Die höchste Punktzahl aber holst du mit Pipilotti Rist. Die Videokünstlerin ist die schrillste, eigenwilligste und fantasievollste Botschafterin unseres Landes. Die „Freie Sicht aufs Mittelmeer!“, die sie und andere Künstler 1998 in einer Ausstellung forderten, blieb zwar eine Utopie. Man kann ja nicht einfach die Alpen plattwalzen. Dafür schwappt jeden Sommer die Karibik zu uns herüber – mit Palmenhainen, Caipirinhas und der Street Parade. Unter rekordverdächtigen Temperaturen verwandelt sich die Schweiz mit Open-Air-Festivals, Freilichtkinos und „Beaches“ an Seen und Flüssen flächendeckend in einen Multikulti-Funpark.
Brauchst du nach einer durchtanzten Nacht eine Abkühlung? Dann nix wie los, schmeiß dich in die Limmat, die Reuss oder die Aare! Lass dich an Orten mit klingenden Namen wie Nussbaumen, Fischbach-Gösikon oder Hinterkappelen vorbei treiben. Bieg bei Koblenz links in den Rhein ab und wink in Basel der Helvetia zu. Für diese sportliche Leistung werden dir ** überreicht. Kurz nach der Dreirosenbrücke heißt es aber schnell wieder an Land gehen, denn gleich dahinter beginnt das Ausland – womit wir wieder am Anfang wären.

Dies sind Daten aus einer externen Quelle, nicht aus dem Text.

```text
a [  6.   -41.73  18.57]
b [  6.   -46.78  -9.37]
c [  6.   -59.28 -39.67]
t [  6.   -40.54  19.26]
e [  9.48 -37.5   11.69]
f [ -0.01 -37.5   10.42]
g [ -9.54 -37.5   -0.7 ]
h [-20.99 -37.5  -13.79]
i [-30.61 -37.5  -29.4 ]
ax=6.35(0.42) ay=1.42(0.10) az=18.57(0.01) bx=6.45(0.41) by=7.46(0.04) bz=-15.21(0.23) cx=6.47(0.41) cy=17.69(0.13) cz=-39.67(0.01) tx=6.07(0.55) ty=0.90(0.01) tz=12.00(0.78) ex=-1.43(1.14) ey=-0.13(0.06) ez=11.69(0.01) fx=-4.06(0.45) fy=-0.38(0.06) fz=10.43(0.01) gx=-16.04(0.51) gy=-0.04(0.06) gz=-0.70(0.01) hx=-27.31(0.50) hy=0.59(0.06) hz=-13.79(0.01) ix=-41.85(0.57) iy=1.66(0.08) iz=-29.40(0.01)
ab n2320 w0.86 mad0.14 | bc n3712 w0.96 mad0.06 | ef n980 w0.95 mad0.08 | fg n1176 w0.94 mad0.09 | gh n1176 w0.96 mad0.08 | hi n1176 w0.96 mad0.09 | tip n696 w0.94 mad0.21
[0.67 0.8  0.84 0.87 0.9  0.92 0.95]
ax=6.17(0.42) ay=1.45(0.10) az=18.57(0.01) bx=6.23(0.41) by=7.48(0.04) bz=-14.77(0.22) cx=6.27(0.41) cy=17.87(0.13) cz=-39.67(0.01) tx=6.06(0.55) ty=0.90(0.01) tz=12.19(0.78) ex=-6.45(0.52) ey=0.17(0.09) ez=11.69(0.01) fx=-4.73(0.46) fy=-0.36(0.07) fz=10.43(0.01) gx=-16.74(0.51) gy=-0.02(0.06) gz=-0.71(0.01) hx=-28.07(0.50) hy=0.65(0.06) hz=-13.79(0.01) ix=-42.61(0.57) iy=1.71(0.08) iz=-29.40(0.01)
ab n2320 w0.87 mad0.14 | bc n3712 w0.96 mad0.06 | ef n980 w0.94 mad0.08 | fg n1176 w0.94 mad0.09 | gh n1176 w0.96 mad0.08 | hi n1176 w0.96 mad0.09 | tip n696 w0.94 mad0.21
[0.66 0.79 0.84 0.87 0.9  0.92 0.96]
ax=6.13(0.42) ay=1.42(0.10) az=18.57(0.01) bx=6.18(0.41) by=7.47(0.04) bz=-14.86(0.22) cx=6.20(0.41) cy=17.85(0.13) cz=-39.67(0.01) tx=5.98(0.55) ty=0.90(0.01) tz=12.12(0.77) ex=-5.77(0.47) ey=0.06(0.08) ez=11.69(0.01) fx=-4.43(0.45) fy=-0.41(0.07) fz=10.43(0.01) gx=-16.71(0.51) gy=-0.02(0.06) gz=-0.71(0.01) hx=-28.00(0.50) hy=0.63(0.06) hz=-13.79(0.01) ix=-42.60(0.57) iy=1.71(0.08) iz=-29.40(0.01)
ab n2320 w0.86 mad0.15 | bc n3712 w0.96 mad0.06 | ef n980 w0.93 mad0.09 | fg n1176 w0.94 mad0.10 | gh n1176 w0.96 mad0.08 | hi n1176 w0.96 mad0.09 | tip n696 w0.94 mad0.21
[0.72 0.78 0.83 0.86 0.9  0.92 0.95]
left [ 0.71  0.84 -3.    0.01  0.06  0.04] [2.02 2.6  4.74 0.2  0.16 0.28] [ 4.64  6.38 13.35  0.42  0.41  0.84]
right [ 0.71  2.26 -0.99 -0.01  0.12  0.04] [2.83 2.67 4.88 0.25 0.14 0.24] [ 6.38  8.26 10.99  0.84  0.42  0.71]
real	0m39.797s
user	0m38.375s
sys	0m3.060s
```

Was also gehört beim Zügeln – das sagen wir für Umziehen – unbedingt mit ins Gepäck? Hängematte, Badehose und, für Nichtschwimmer, knallorange Flügeli. Last but not least: unbedingt Euros in Franken wechseln! Der Grund? Obwohl die Schweiz auf allen Seiten von Europa umgeben ist, tun wir uns schwer damit. Eine komplexe Angelegenheit. Die Erklärung könnte ungefähr lauten: Wir sind a) eine direkte Demokratie und b) eine Willensnation, die ihren Identität stiftenden Kitt aus dem kollektiven Willen zum Zusammenleben bezieht, was beim besten Willen nicht immer einfach ist.
Wer das versteht, bekommt die höchst mögliche Punktezahl von 27 * auf die Hand geschenkt. Tscheggsch es? Na dann, willkommen in der Schweiz!